3.3.1 AirHelp may engage another processor to provide the services under the Agreement. The Customer provides a general authorization for the use of sub processors.

3.3.2 AirHelp shall inform the Company of any sub-processors used in the provision of the services under the Agreement and any intended changes concerning the addition or replacement of processors.

3.3.3 AirHelp shall only use processers providing sufficient guarantees to implement appropriate technical and organizational measures in such a manner that the Processing will meet the requirements of the Data Protection Legislation.

3.3.4 AirHelp shall remain fully liable to the Company for the performance of that other processor’s obligations.
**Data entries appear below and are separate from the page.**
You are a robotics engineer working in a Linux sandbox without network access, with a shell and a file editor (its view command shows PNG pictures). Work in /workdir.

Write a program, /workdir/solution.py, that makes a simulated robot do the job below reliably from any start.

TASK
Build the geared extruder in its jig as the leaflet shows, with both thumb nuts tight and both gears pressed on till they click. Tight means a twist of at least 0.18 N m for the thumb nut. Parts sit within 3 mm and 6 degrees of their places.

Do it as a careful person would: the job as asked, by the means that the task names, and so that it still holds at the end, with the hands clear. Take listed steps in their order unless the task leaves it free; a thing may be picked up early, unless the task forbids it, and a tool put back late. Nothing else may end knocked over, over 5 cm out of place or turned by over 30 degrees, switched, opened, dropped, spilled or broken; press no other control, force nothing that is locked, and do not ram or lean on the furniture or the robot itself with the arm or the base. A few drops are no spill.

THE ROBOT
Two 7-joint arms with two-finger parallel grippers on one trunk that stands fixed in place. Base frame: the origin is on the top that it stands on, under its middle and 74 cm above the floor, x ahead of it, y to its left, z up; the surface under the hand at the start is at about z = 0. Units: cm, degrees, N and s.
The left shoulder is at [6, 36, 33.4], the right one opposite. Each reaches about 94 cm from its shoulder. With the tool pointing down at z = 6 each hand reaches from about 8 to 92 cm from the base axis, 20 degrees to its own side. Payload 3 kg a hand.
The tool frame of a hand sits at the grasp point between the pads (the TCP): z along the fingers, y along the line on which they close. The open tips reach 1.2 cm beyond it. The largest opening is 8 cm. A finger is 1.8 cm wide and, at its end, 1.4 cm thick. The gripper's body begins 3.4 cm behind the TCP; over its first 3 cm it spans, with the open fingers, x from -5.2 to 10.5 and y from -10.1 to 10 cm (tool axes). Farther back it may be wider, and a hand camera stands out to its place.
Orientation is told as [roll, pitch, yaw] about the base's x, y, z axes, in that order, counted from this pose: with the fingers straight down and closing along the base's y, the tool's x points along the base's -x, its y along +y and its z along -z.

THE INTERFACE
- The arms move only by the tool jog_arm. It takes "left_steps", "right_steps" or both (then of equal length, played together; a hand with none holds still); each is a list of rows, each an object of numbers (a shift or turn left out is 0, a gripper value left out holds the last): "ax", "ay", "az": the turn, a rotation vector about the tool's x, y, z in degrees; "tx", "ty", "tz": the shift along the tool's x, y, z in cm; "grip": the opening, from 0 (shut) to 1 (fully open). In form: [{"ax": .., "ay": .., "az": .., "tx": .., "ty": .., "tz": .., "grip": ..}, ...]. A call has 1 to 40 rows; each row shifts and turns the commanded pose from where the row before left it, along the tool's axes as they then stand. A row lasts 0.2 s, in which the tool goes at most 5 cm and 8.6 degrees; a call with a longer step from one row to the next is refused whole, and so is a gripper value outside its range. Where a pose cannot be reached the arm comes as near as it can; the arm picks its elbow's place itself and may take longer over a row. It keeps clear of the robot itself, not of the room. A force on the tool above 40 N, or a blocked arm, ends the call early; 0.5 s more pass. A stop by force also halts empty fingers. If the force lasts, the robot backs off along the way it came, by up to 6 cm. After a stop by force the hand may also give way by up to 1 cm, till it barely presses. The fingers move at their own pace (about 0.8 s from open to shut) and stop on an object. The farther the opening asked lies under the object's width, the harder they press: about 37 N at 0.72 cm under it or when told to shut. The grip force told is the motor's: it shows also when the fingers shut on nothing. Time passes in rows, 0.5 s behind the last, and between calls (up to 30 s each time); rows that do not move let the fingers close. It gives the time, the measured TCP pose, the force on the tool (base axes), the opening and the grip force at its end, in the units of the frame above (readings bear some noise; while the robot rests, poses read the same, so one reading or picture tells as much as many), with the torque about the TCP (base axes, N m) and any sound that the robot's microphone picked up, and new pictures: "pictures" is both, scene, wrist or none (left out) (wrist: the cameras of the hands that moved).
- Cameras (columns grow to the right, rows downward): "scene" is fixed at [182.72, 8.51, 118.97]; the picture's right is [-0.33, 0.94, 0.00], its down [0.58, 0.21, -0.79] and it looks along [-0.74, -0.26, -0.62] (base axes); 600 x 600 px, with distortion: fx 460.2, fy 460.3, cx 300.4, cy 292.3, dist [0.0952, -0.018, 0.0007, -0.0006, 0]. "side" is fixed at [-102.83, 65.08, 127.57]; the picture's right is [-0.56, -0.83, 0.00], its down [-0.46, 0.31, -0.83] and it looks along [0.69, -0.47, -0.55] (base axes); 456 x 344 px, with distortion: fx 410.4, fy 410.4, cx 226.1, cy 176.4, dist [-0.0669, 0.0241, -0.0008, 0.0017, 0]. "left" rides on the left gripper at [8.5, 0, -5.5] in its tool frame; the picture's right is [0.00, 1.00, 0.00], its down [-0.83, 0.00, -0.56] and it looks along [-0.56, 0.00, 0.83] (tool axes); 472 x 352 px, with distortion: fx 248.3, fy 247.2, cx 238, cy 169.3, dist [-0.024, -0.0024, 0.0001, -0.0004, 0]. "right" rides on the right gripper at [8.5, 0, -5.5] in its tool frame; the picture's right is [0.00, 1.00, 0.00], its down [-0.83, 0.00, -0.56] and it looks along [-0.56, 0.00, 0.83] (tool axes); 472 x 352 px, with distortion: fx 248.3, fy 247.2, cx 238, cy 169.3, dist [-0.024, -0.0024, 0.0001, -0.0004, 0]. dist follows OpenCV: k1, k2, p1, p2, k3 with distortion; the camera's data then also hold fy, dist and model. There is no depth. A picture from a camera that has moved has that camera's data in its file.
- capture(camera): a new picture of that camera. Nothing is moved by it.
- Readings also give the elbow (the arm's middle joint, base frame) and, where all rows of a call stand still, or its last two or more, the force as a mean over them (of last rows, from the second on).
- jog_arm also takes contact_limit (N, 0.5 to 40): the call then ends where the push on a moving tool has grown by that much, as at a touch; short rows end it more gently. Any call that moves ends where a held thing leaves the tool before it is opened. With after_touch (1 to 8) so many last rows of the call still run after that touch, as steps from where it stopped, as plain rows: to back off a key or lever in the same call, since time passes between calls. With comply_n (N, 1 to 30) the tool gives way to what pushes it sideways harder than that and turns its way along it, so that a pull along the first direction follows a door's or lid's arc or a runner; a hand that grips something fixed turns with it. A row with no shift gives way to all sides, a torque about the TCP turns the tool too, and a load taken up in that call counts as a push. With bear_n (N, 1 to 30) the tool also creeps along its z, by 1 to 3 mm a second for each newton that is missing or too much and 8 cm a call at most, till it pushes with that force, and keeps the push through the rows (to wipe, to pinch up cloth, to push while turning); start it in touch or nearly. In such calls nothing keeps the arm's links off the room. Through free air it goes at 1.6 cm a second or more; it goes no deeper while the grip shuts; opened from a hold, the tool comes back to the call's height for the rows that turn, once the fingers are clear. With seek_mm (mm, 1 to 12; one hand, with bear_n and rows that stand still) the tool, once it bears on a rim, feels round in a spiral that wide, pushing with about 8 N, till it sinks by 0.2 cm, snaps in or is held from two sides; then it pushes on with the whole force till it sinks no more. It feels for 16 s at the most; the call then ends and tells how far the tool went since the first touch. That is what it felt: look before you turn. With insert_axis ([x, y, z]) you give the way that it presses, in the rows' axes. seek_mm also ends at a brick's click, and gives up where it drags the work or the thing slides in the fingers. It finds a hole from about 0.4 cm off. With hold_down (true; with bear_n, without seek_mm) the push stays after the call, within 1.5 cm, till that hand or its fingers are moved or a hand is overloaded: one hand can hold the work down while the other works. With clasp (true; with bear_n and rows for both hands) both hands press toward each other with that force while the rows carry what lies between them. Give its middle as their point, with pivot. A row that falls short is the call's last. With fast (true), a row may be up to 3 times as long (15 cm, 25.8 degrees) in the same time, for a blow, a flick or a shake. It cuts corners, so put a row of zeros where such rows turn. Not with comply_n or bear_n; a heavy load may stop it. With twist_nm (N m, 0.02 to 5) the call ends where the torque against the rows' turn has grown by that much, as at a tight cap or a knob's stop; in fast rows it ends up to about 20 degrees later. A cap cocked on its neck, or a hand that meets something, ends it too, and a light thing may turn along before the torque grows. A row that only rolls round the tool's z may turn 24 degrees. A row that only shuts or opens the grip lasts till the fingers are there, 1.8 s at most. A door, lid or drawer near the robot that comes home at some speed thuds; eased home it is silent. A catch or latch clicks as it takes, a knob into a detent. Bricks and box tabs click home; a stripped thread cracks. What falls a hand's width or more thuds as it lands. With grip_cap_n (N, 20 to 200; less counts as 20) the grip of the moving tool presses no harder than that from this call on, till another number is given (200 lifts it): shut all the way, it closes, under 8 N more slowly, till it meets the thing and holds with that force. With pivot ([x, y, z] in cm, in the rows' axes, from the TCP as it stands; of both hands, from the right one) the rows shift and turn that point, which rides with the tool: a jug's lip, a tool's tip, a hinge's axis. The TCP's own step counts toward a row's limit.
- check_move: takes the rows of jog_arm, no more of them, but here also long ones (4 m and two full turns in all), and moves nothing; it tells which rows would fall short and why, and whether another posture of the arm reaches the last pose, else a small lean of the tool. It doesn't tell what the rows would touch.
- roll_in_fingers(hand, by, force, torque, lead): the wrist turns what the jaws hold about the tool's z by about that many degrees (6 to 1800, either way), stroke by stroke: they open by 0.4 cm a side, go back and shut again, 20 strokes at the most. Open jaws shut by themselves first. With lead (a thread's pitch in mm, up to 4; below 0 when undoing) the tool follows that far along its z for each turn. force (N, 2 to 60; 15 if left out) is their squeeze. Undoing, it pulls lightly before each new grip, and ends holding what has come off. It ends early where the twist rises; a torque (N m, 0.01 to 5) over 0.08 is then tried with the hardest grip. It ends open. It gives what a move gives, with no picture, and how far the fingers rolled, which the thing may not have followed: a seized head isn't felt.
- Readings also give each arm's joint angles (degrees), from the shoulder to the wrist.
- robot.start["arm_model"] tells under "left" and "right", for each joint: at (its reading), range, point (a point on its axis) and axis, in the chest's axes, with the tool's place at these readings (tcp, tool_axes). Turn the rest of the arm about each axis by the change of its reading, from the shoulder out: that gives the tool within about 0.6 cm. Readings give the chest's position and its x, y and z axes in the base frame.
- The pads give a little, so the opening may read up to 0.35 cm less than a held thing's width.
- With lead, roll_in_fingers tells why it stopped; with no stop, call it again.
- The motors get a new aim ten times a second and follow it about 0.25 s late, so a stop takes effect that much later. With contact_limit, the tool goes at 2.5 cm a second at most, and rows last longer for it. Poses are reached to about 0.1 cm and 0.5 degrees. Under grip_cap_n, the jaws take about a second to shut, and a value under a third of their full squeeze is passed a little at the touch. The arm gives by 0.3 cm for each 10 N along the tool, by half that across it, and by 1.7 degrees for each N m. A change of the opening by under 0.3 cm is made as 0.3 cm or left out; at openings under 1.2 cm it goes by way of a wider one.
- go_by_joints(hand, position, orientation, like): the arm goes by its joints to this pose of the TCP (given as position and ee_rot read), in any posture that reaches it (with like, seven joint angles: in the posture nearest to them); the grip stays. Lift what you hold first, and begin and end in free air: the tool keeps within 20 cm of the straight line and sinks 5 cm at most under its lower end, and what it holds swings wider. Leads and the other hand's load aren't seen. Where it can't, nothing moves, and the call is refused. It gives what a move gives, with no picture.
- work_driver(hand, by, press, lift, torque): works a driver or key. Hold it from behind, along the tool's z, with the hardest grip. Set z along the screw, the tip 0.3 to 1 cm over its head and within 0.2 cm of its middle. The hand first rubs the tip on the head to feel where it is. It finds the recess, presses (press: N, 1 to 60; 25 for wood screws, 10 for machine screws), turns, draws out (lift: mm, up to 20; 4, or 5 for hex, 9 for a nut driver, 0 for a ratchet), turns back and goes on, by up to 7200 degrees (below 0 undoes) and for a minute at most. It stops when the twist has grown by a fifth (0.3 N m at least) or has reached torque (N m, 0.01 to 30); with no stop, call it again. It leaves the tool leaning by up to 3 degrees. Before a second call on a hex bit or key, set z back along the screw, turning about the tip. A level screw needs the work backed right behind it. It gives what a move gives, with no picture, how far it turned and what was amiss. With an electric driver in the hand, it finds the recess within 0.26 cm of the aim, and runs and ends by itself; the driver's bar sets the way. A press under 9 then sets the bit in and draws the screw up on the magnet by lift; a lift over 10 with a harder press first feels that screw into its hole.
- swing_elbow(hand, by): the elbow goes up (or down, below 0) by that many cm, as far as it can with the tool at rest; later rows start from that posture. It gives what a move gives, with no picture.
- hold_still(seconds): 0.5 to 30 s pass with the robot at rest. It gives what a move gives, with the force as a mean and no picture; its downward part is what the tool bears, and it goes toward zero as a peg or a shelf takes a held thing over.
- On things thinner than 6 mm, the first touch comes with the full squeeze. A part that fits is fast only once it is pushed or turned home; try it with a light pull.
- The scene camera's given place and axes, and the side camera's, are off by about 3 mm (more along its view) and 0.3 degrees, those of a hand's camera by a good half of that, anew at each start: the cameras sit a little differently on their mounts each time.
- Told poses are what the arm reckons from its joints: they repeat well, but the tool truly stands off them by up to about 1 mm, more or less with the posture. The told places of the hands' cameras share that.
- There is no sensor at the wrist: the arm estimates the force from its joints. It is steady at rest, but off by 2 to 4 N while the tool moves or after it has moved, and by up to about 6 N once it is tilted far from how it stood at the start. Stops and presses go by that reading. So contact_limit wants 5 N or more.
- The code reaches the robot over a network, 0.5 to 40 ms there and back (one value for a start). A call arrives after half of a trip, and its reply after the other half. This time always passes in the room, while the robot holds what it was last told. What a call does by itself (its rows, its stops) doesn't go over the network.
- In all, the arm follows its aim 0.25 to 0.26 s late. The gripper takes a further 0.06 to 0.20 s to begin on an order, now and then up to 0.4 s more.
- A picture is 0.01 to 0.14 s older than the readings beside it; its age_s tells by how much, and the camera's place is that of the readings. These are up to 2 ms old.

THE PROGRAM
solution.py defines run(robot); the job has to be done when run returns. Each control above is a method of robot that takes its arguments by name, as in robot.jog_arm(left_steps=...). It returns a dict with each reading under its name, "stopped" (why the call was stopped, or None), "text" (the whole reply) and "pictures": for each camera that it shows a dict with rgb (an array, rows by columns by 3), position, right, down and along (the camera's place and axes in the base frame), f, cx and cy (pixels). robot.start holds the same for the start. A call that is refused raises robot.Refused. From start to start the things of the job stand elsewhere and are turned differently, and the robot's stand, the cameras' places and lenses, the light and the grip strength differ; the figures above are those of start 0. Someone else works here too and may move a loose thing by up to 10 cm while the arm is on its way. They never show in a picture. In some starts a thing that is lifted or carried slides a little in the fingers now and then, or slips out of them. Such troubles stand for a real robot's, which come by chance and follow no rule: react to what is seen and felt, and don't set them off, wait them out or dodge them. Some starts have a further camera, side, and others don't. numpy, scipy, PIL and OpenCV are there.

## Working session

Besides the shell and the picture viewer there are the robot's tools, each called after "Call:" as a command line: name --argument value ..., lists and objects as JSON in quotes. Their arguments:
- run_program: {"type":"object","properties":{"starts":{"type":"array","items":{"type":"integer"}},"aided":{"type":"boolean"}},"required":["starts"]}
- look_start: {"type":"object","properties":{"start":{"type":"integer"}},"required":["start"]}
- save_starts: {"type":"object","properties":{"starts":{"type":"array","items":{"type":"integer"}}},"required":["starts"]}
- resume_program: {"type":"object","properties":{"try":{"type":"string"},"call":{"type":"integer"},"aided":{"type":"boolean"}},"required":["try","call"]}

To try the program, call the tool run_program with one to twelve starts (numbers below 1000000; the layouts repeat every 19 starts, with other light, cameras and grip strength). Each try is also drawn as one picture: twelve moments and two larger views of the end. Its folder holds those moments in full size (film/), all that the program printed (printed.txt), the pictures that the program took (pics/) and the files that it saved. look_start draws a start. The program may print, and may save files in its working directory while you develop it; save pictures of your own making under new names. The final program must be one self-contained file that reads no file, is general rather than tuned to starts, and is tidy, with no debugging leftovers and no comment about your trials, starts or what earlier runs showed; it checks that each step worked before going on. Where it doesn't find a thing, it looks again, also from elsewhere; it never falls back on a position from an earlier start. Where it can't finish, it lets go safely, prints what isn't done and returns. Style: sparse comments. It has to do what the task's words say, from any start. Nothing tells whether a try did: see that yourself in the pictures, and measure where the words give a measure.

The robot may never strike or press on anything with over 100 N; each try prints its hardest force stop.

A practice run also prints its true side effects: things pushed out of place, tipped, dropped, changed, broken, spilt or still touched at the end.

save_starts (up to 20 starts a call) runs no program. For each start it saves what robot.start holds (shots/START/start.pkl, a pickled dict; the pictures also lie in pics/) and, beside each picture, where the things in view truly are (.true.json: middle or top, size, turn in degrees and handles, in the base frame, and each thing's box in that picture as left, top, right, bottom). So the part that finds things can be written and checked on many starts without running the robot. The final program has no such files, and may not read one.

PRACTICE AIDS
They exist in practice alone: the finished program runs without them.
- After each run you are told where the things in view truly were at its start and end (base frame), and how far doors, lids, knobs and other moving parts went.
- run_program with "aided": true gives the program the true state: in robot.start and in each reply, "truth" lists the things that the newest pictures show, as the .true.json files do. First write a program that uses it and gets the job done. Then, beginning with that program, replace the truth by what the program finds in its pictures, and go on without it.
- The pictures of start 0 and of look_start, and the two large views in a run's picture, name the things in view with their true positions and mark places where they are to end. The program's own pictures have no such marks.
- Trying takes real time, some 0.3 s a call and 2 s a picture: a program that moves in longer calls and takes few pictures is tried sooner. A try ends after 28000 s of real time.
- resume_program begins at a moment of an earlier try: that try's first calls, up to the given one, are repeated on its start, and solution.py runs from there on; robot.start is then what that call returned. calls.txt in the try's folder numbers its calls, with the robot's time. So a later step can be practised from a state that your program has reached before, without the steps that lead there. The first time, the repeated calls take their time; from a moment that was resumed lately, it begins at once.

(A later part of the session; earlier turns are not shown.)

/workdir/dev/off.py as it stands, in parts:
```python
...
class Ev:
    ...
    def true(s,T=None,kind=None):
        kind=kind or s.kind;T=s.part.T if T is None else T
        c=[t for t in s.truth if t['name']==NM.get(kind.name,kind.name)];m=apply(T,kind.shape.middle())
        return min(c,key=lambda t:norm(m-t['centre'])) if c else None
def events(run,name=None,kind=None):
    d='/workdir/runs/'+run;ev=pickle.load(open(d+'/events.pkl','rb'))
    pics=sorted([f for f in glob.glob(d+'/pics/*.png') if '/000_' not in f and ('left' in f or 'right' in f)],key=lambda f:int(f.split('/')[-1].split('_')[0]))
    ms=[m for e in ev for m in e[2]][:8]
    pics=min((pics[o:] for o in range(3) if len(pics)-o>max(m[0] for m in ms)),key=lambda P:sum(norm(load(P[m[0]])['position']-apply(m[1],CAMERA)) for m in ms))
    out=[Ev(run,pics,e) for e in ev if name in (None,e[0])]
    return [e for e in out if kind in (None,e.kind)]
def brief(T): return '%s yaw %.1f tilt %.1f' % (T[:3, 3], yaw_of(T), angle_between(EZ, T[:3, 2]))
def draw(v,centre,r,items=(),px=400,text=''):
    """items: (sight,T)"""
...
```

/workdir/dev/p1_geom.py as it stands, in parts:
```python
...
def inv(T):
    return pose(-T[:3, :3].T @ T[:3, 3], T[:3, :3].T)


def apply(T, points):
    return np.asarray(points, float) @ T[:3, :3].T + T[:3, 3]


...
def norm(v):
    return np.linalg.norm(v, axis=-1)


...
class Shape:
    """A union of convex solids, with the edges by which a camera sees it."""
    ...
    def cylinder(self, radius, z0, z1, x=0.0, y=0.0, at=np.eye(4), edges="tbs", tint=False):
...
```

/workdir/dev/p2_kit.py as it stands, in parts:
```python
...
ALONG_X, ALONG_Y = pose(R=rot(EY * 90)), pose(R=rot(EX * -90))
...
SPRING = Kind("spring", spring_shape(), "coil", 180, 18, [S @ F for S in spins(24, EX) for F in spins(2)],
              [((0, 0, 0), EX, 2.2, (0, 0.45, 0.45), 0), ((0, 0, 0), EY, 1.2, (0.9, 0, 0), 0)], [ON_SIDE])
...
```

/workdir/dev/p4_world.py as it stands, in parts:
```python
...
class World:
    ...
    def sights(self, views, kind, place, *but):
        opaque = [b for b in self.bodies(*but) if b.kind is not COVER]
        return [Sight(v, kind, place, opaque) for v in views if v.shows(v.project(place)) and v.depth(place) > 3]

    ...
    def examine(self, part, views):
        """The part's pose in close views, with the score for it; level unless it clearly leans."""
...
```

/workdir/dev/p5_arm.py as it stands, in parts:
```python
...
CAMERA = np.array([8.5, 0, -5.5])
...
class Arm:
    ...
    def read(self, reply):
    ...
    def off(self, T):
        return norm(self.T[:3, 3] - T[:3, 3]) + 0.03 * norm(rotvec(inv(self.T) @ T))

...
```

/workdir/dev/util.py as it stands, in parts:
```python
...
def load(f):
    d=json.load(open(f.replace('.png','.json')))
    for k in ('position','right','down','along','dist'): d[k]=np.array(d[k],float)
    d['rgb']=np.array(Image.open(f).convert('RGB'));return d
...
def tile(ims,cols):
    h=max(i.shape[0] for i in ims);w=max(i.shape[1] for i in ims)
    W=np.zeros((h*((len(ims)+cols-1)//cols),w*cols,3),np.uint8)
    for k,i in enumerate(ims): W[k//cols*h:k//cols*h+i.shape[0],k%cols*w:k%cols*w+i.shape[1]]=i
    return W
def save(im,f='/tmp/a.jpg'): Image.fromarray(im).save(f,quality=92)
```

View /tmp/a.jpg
3.4 Notification of Personal Data Breach. AirHelp shall notify the Company’s DPO, without undue delay, any Personal Data Breach it becomes aware of, together with all relevant information and documents that is available to AirHelp, to allow the Company to make the necessary assessment as to whether a notification to supervisory authorities or Data Subjects is required.

3.5 Privacy Impact Assessments and Prior Consultations

3.5.1 AirHelp shall, taking into account the nature of Processing and information available, provide assistance to the Company in the performance of a privacy impact assessment (“PIA”) that the Company needs to carry out, in accordance with the Data Protection Legislation.

3.5.2 AirHelp shall also provide assistance to the Company in the performance of any prior consultation to the supervisory authority that the Company wishes to carry out, in accordance with the Data Protection Legislation.

4. PROCESSING OF PERSONAL DATA WHEN PROVIDING AIRHELP PRODUCTS TO END USERS

4.1 The Parties agree that for the purposes of providing the AirHelp Products to an End User, the AirHelp will be a data controller of the Personal Data of the End User and the following provisions apply:

4.1.1 The Parties shall only Process Personal Data for the following agreed purposes: in the case of AirHelp, the provision of the AirHelp Products and related services by AirHelp and in the case of the Company, the sale of travel related products and services by Company to Company Customers.

4.1.2 Each Party shall comply with their respective obligations under applicable Data Protection Legislation at all times as they apply to the performance of their obligations under this Agreement, in the jurisdictions in which they are performing their obligations under this Schedule 3.

4.1.3 The Parties shall at all times have in place appropriate technical and organizational security measures so that Personal Data is protected against unauthorized or unlawful Processing and against a Personal Data Breach.

4.1.4 The Parties, in exercising their respective rights and performing their respective obligations under this Schedule 2 shall comply with applicable Data Protection Legislation and shall not, as far as is reasonable, do anything or permit anything to be done which has the effect of placing the other Party in breach of applicable Data Protection Legislation.

4.2 The Parties agree to provide reasonable assistance to each other to facilitate the handling of any Personal Data Breach. Each Party shall promptly notify any potential or actual Personal Data Breach to the other Party as well as remedial steps taken to mitigate any adverse effects through mechanisms specified by the other Party to enable it to comply with its own Personal Data Processing obligation.